(81) Это значит, что как человек, с виду отличного здоровья, может от природы иметь предрасположенность к той или иной болезни, так и душа – к тому или иному пороку. А кто порочен не от природы, а по собственной вине, в тех пороки заведомо возникают из ложного мнения о добре и зле, так что и здесь одни склоннее к одним страстям, другие – к другим. И как в теле, так и здесь: чем более застарела страсть, тем труднее ее изгнать, точно так же, как свежий ячмень на глазу легче лечится, чем давняя подслеповатость.

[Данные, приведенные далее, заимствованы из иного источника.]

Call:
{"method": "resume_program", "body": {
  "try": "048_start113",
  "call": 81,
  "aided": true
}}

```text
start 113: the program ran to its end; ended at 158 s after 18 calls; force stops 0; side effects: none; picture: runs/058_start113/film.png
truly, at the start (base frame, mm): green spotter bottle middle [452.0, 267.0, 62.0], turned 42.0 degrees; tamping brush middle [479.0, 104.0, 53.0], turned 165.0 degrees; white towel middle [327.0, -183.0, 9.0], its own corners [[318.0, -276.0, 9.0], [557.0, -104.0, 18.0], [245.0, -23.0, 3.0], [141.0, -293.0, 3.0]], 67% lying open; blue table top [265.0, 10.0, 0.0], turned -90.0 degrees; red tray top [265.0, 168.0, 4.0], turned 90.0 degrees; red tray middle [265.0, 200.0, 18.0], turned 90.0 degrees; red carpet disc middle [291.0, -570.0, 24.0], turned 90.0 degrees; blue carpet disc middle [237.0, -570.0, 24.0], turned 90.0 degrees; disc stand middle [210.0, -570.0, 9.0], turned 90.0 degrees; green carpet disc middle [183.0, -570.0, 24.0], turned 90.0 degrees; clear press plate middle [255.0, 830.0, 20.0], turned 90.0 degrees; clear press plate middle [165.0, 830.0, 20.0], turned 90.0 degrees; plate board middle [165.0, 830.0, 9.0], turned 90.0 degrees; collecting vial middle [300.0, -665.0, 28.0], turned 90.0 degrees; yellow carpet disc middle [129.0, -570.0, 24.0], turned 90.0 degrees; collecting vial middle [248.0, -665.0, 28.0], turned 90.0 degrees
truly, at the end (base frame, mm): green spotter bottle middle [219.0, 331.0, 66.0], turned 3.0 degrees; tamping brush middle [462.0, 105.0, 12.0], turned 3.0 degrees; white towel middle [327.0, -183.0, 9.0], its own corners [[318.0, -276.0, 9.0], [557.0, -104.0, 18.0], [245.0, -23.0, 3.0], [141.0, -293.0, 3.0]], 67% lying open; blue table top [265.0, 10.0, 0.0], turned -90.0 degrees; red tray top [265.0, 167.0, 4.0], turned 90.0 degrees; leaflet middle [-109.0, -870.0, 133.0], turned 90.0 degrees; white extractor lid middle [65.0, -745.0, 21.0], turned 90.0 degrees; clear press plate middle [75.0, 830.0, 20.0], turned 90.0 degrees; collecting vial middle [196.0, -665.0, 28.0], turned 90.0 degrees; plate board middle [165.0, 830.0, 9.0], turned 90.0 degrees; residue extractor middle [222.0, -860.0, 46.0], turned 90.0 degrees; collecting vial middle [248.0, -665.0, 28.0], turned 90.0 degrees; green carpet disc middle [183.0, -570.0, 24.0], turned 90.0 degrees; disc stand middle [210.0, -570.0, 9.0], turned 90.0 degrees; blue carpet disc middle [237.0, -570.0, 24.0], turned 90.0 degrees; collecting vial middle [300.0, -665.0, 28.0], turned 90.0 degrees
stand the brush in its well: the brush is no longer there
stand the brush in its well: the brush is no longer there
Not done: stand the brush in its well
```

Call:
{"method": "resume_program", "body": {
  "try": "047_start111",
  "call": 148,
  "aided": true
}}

(82) Но теперь, когда выяснена причина страстей – произвольно выбранные мнения, суждения и решения, – нам пора переменить предмет. Следует только помнить, что, разобравши, сколько можно, вопрос о высшем добре и крайнем зле применительно к человеку, мы тем самым спросили у философии самое лучшее, самое главное за эти четыре дня нашего разговора. Мы доказали презрение к смерти; показали терпение к боли; добавили к этому успокоение горя – этой величайшей тягости человеческой. И хотя всякая страсть тяжела и близка к безумию, однако мы часто такие чувства, которые смежны со смятением, страхом, ликованием или желанием, называем бурными или смятенными, а тех, кто подвержен скорби, называем жалкими, удрученными, угнетенными, несчастными.
(83) Поэтому не случайно, я думаю, а со смыслом говорили мы отдельно о горе, а отдельно об остальных страстях, ибо горе со скорбью есть их исток и начало. Но и от горя и от других душевных волнений есть одно средство: считать их мнимыми и произвольными, знать, что допускают их потому, что так считают лучше. Это ложное мнение, как корень всех зол, и старается выкорчевать философия.
(84) Доверимся же ей и позволим себя вылечить. А пока в нас сидит этот предрассудок, нам не достичь не то что блаженства, но даже попросту здоровья. Стало быть, или признаем, что разум бессилен – а ведь на самом-то деле ничто не вершится вопреки разуму, – или уж так как все доводы разума воссоединены в философии, то к ней и обратимся за средствами и способами, которые помогут от нашего желания жить хорошо и блаженно перейти и на деле к жизни хорошей и блаженной.
Книга V. О самодовлеющей добродетели
(1) Этот пятый и последний день наших Тускуланских бесед, милый Брут, посвящен тому самому, что тебе ближе всего[120]
. Как из обстоятельной книги, которую ты мне посвятил, так и из многих разговоров с тобою я понимаю, что тебе особенно по сердцу мысль о том, что для счастья довольно одной добродетели. Доказать это положение нелегко среди таких и стольких превратностей судьбы, однако оно стоит того, чтоб над ним потрудиться. Ибо в целой философии нет ничего достойнее для разговора важного и возвышенного.(2) Именно по этой причине первые мужи, которые занялись философией, отложили все другие предметы и сосредоточились на изыскании наилучшего образа жизни – несомненно, в надежде достигнуть таким изучением блаженного бытия. И если ими открыта и усовершенствована добродетель и если добродетель – надежный залог блаженной жизни, то кто скажет, будто начатые ими и продолженные нами философские занятия не достойное дело? Если же добродетель, подверженная всевозможным случайностям, есть лишь служанка Фортуны и не обладает достаточной силой, чтобы сама себя защитить, то боюсь я, что надежды наши на блаженную жизнь придется нам возлагать не столько на твердую добродетель, сколько на зыбкие молитвы.
УБИЙСТВО ТИБЕРИЯ ГРАКХА. ЛЮДВИГ ГОТЛИБ ПОРТМАН
(3) И право, раздумывая про себя о тех превратностях, которыми меня так безжалостно пытала судьба, я порой теряю веру в добродетель и тревожусь за слабость и хрупкость человеческую. Я боюсь, что природа, давшая нам столь слабое тело с его неисцелимыми болезнями и непереносимыми болями, под стать ему дала нам и душу, разделяющую с телом его мучения и вдобавок опутанную собственными тревогами и заботами.
(4) Но я напоминаю себе, что это лишь по своей и чужой слабости, а не по самой добродетели сужу я о том, какова ее сила. Если только есть на свете добродетель (а пример твоего дяди[121]
, Брут, доказывает, что есть добродетель на свете), то она превыше всего, что может случиться с человеком, с презрением взирает на людской жребий, свободна от всякого порока, и ни до чего, кроме себя самой, ей нет дела. Мы же, из чувства страха преувеличивая все приближающиеся опасности, а из чувства скорби – уже наступившие, предпочитаем обвинять природу, а не собственные заблуждения.